Second grade, no. Get them a tutor and help them they’re to young

No. can’t learn without making mistakes.

Don’t cancel once in a year things, especially if it’s their birthday.

Hold on, so you would call off your child’s celebration of their life because of grades ? If their behaviour and attitude at school is fine then maybe they are struggling. Some just aren’t academic. It doesn’t mean they need punishing. What an awful question how could you even consider it. This kind of attitude is what causes kids mental health problems.

2 Likes

Birthdays shouldn’t be about grades. I’m really strict on my kids and this goes too far. Don’t damage your kids

2 Likes

No. The two have nothing to do with each other. We’d talk, figure out what the issue was, figure out how to best address it, make a plan to get back on track, and do all of this without shame, just love. There can be so many reasons for grades slipping. Blindly punishing doesn’t help.

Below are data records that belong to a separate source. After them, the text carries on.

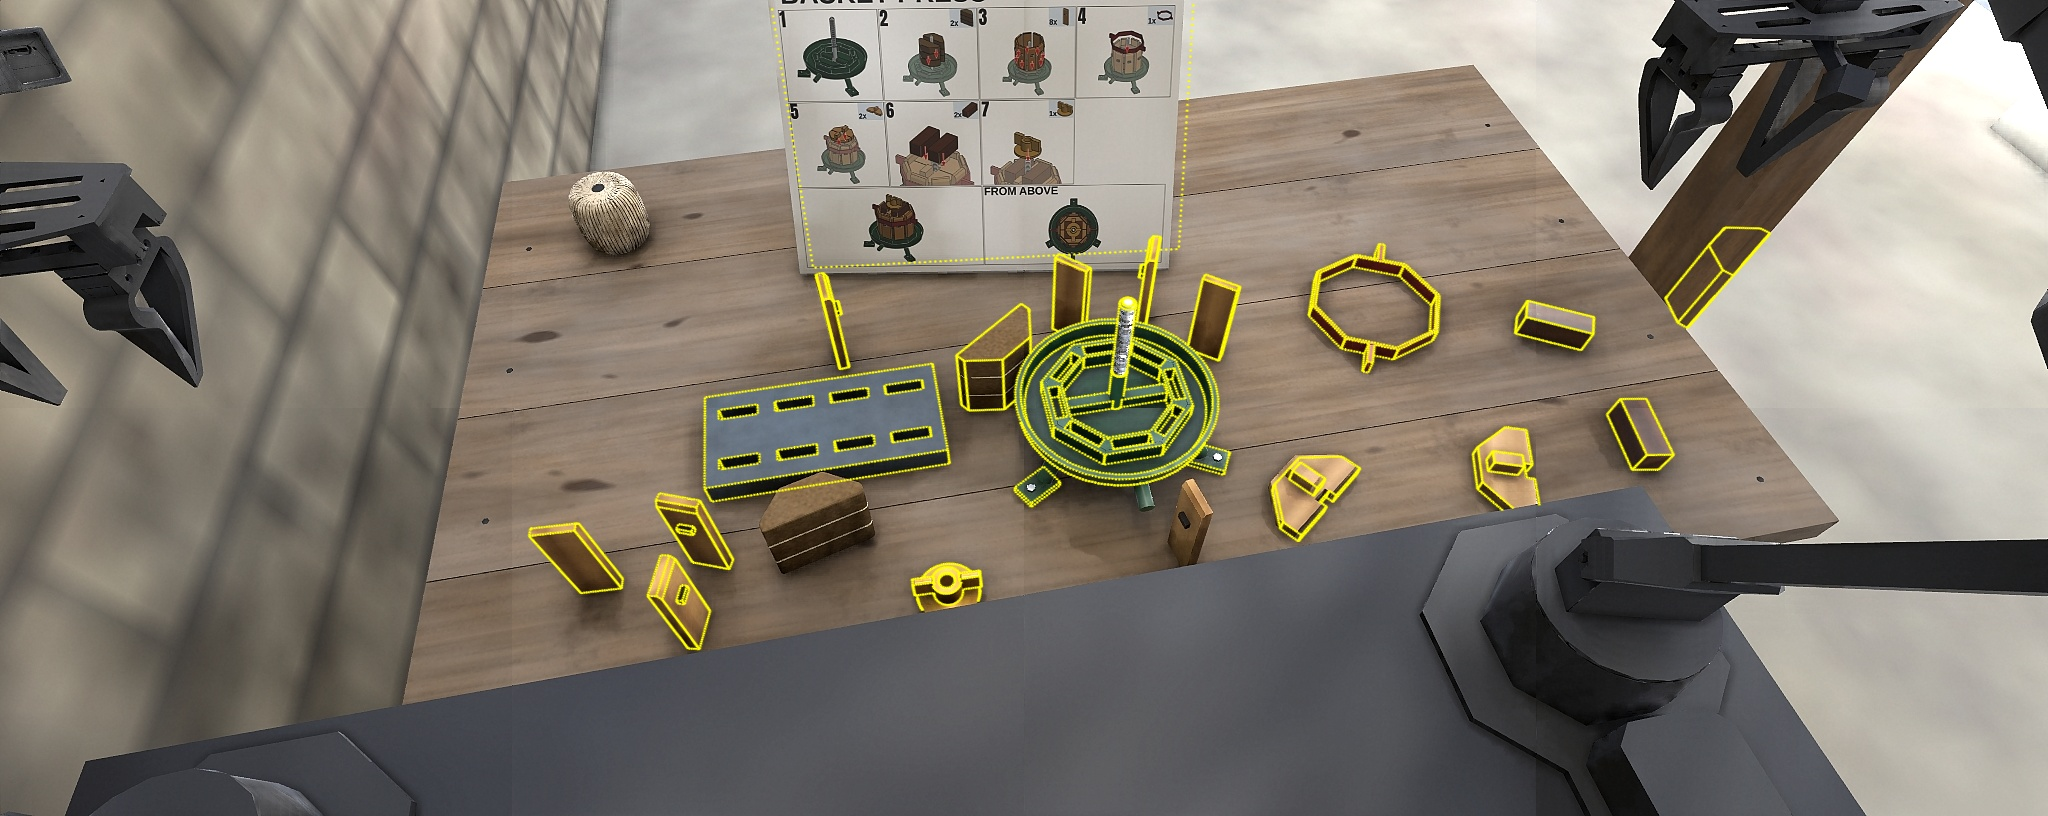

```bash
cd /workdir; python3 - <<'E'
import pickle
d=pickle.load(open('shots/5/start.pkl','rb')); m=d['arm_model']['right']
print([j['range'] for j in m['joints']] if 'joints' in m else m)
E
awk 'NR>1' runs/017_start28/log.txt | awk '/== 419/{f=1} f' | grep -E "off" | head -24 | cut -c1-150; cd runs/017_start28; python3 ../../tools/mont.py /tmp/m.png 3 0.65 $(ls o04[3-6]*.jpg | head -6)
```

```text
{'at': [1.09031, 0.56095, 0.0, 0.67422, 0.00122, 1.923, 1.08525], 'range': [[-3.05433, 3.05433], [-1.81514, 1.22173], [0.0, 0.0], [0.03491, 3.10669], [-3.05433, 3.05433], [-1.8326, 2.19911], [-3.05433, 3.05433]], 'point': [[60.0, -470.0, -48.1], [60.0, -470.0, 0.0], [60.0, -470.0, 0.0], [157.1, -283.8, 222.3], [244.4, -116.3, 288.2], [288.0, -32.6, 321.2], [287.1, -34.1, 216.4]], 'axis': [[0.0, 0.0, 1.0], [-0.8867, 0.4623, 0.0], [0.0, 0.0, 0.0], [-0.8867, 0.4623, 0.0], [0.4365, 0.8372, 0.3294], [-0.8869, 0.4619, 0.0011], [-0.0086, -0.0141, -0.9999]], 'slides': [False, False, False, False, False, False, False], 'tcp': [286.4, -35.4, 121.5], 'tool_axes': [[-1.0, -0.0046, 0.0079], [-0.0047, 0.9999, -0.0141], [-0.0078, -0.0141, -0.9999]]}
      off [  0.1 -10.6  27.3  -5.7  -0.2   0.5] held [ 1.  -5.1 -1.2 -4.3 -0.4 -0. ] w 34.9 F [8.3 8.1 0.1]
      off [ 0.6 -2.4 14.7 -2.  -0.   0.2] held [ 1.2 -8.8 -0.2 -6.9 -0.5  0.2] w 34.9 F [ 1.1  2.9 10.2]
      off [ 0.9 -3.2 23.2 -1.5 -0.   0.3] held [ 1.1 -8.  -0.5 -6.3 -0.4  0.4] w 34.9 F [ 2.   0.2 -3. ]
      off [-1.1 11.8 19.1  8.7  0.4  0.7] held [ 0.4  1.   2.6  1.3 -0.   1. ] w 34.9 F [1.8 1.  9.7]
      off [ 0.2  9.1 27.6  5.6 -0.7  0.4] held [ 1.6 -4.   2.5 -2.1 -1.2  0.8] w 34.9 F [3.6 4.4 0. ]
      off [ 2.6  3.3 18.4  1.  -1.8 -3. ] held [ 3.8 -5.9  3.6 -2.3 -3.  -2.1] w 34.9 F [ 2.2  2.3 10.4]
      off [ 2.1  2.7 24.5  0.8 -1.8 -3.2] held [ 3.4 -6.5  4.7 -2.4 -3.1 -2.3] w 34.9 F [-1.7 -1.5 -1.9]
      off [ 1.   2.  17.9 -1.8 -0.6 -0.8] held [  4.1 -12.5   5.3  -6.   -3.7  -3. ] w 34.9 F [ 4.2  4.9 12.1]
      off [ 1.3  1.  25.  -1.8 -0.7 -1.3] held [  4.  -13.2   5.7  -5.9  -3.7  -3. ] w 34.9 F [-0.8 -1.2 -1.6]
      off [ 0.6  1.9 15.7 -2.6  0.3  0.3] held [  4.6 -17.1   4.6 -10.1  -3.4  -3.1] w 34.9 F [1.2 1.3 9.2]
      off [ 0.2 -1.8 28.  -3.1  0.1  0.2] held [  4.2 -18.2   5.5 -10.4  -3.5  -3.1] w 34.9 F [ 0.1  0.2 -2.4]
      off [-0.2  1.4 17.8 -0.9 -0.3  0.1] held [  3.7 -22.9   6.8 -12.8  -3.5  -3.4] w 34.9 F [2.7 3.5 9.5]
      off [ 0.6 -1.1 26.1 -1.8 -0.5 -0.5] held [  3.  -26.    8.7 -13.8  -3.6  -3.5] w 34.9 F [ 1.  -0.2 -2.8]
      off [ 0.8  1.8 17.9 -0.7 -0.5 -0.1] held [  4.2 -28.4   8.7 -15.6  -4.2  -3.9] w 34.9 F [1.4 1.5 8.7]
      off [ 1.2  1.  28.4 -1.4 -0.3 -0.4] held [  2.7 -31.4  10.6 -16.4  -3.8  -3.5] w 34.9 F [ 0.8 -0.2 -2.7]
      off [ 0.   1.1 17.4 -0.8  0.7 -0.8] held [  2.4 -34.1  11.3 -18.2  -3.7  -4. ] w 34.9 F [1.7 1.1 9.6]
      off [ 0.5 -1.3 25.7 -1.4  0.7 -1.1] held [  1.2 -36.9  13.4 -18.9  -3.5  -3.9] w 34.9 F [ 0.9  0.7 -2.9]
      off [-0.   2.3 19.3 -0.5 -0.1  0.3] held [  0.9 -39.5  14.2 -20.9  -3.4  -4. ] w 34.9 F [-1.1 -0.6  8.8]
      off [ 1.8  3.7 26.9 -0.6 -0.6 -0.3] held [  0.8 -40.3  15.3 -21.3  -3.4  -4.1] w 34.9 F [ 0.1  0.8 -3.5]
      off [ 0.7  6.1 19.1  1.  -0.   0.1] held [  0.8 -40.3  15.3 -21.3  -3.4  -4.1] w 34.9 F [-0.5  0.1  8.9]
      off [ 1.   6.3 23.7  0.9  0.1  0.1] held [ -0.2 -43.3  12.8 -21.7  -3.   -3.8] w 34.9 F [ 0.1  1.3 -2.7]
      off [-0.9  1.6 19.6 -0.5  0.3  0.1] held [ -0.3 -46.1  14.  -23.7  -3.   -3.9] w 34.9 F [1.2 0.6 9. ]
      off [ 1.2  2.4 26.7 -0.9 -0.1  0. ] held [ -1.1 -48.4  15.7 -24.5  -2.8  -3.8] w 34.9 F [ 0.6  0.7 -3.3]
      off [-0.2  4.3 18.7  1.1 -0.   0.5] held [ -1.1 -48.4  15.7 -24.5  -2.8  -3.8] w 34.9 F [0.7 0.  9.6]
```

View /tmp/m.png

That bad of grades in 2nd grade only tells me something is going on. Either they need extra help at school or something else is going on that’s preventing them from doing work.
I would ask for a full evaluation (start of iep) to see if there is anything hindering their schooling. They will be able to see learning disabilities and mental health issues as well.
I would sit and have a conversation with my child( NO YELLING or scolding) to see if they willnopen up on what’s going on. Often times kids won’t speak up if they think they are going to get yelled at or scolded.
I’d keep the bday party. If they are having no behavior issues I don’t see how canceling it would help their schooling. It could actually backfire and create bad behaviors

8 Likes

Find a way to help them boost there confidence and ask the teacher what it is you need to do to help your child at home. Set up a parent teacher conference asap. Do the birthday party leave that aside. Your the parent you and the teacher come up with a solution and a plan to better help your child.

No cause kids all learn at there own progress clearly they are struggling and need some extra help. Instead of canceling a bday party Maybe try asking them what’s going on and get a tutor. Sometimes they just don’t get it but they succeedd in other subjects more than others.

Absolutely not I would find a different way to try to fix the problem but I definitely would not take my child special day away from them as a punishment.

2 Likes

Absolutely not! 2nd grade? They are too young!!! You should be helping them if they are struggling! And if you can’t help them get them a tutor.

I would be more inclined to investigate why a 7/8 yr old is failing well before I’d be looking at punishing them. I didn’t even know kids that young get graded anymore! My daughter doesn’t in year 1 :thinking:

3 Likes

in grade 2 it is also you who is causing the Fs at school, how are you doing homework, , this reflex back on you for not helping them out with their readers./counting maths etx if you just allow them to go on the tablet/computer/tv as soon as they are home this is on you

3 Likes

Bring up your grades before your party…

1 Like

Please tell me this isn’t a real question… grades should never factor into a birthday. EVER. And on top of that it’s SECOND GRADE. Maybe take a hot minute and help your child to see why he or she is having bad grades. Otherwise what you are telling your child is if they don’t get good grades they aren’t worthy of love or Celebration.

4 Likes

No . I cant. See taking that from an child. There’s other ways…get the child help if he/she is having problems.

Nope there are other ways of going about it. 2nd grade is very young, I would be talking to the teacher or figuring out what’s going on with why they aren’t retaining what they are learning.
This question reminds me of people putting wild questions in mom groups to repost the responses on tik tok :rofl:

1 Like

Middle school and up yes that is acceptable but not in elementary school.

1 Like

:disappointed: 2nd grade though…… maybe in middle school if they’re just completely blowing everything :confused:

1 Like

Nope. Not in 2nd grade…

2nd grade, seriously?? Maybe a party is just what this kid needs to feel more confident. What an asshole of a parent.